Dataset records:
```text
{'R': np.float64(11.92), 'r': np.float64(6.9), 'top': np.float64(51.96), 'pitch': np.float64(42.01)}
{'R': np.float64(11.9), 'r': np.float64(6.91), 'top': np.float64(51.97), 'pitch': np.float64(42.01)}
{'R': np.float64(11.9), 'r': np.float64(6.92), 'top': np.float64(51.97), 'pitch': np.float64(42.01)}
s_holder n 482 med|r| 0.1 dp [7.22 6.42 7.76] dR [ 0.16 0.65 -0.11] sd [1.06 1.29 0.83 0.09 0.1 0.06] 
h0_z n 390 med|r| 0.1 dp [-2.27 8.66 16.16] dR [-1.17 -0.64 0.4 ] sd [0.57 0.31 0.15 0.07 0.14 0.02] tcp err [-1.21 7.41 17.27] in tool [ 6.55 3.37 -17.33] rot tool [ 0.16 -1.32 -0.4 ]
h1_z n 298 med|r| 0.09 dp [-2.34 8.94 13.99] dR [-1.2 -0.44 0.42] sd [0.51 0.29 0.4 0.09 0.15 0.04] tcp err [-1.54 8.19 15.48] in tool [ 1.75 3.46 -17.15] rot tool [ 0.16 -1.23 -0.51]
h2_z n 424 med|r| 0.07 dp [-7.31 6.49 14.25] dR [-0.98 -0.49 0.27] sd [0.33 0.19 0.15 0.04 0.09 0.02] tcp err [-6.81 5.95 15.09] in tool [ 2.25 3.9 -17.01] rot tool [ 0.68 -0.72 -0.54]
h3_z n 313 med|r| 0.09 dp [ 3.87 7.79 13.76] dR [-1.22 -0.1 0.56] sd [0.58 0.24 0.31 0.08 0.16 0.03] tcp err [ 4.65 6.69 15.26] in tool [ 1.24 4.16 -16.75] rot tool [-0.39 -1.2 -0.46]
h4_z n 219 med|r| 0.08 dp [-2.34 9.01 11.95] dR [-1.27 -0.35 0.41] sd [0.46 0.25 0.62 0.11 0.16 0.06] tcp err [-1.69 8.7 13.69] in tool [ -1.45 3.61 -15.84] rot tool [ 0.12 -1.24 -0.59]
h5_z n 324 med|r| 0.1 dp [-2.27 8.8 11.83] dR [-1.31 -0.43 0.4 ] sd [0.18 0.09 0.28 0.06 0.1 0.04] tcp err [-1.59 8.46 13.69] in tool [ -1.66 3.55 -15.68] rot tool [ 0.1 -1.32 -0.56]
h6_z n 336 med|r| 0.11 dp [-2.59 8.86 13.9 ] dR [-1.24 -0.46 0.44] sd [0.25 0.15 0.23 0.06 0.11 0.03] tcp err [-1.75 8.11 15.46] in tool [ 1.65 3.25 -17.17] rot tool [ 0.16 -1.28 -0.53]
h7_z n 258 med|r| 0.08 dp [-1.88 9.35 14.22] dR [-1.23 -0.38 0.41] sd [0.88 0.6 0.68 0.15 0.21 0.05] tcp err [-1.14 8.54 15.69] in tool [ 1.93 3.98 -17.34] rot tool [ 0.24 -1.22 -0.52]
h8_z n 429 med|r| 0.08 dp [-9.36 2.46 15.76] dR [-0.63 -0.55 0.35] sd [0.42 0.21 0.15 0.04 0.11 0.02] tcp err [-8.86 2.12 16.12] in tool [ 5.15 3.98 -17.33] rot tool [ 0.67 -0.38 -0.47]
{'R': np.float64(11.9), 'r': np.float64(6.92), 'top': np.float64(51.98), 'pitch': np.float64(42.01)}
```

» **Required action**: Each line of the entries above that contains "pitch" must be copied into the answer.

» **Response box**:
{'R': np.float64(11.92), 'r': np.float64(6.9), 'top': np.float64(51.96), 'pitch': np.float64(42.01)}
{'R': np.float64(11.9), 'r': np.float64(6.91), 'top': np.float64(51.97), 'pitch': np.float64(42.01)}
{'R': np.float64(11.9), 'r': np.float64(6.92), 'top': np.float64(51.97), 'pitch': np.float64(42.01)}
{'R': np.float64(11.9), 'r': np.float64(6.92), 'top': np.float64(51.98), 'pitch': np.float64(42.01)}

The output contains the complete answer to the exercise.